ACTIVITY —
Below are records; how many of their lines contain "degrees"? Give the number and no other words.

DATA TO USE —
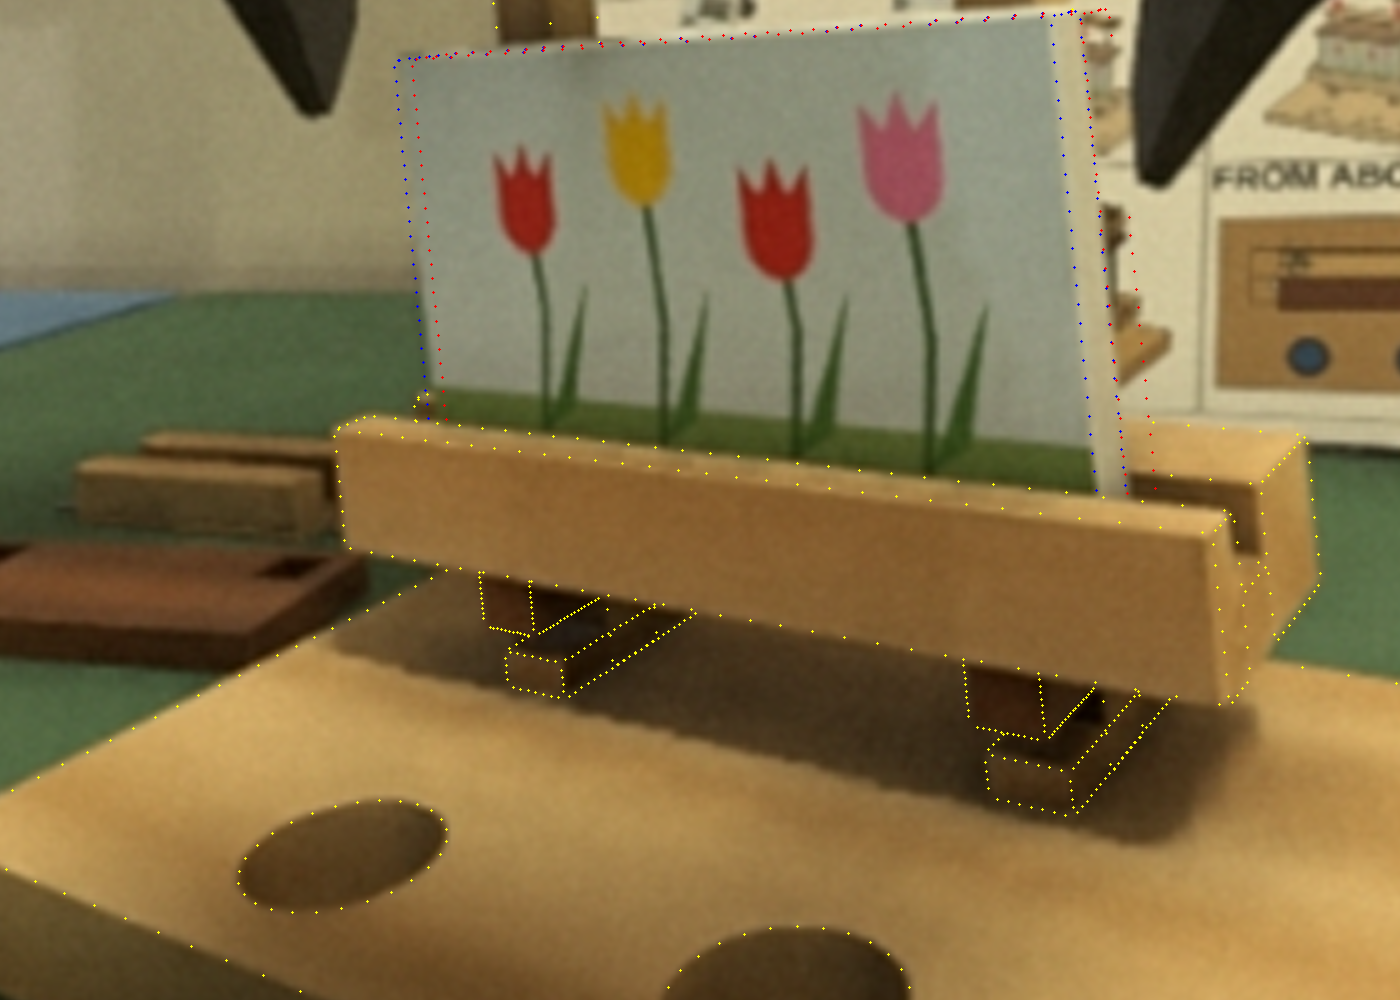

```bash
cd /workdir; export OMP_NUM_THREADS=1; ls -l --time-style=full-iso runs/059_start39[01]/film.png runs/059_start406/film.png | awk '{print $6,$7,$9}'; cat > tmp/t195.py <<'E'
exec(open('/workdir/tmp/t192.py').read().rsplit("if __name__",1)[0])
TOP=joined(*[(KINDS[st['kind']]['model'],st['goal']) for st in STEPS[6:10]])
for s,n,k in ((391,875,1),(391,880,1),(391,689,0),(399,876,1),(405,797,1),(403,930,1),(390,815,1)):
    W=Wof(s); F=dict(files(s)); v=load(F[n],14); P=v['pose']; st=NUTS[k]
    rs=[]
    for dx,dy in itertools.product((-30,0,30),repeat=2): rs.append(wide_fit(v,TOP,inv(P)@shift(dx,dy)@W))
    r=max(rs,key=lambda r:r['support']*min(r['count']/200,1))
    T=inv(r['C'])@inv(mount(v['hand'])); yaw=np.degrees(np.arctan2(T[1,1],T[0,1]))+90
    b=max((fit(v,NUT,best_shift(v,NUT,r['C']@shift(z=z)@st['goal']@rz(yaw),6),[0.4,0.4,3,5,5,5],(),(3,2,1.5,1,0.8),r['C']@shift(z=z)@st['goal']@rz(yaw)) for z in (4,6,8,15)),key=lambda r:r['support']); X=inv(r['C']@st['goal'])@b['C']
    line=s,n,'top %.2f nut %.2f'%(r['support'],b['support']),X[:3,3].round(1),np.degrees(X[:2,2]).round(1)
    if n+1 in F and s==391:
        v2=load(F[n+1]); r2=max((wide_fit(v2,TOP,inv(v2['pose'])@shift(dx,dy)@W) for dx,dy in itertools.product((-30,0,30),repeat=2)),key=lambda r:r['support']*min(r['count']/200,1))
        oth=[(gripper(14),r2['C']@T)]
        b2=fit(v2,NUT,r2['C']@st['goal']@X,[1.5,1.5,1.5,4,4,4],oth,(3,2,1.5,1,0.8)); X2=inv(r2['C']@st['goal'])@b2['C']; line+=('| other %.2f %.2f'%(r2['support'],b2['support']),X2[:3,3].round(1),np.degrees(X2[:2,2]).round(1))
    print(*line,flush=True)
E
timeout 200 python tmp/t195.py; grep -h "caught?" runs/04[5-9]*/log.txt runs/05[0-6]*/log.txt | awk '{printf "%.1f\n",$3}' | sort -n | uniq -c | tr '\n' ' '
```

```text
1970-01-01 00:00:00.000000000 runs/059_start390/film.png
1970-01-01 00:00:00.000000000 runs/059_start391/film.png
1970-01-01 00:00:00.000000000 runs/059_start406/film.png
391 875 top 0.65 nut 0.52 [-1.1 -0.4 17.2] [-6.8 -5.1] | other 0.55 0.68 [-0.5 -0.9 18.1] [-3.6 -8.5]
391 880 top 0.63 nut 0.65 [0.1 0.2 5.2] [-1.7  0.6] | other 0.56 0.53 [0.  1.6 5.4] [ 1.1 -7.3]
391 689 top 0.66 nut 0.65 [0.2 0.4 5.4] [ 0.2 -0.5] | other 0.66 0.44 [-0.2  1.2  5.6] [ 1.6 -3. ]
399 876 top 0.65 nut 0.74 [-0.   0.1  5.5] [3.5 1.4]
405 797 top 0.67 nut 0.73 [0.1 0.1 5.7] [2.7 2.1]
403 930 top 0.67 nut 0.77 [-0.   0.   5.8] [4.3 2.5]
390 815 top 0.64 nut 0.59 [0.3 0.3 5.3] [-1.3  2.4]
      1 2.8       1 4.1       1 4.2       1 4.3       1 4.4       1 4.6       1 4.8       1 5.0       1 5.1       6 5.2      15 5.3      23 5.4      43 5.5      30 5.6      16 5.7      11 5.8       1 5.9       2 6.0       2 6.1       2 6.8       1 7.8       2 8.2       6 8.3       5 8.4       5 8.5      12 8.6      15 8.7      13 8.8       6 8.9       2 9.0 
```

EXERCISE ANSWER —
3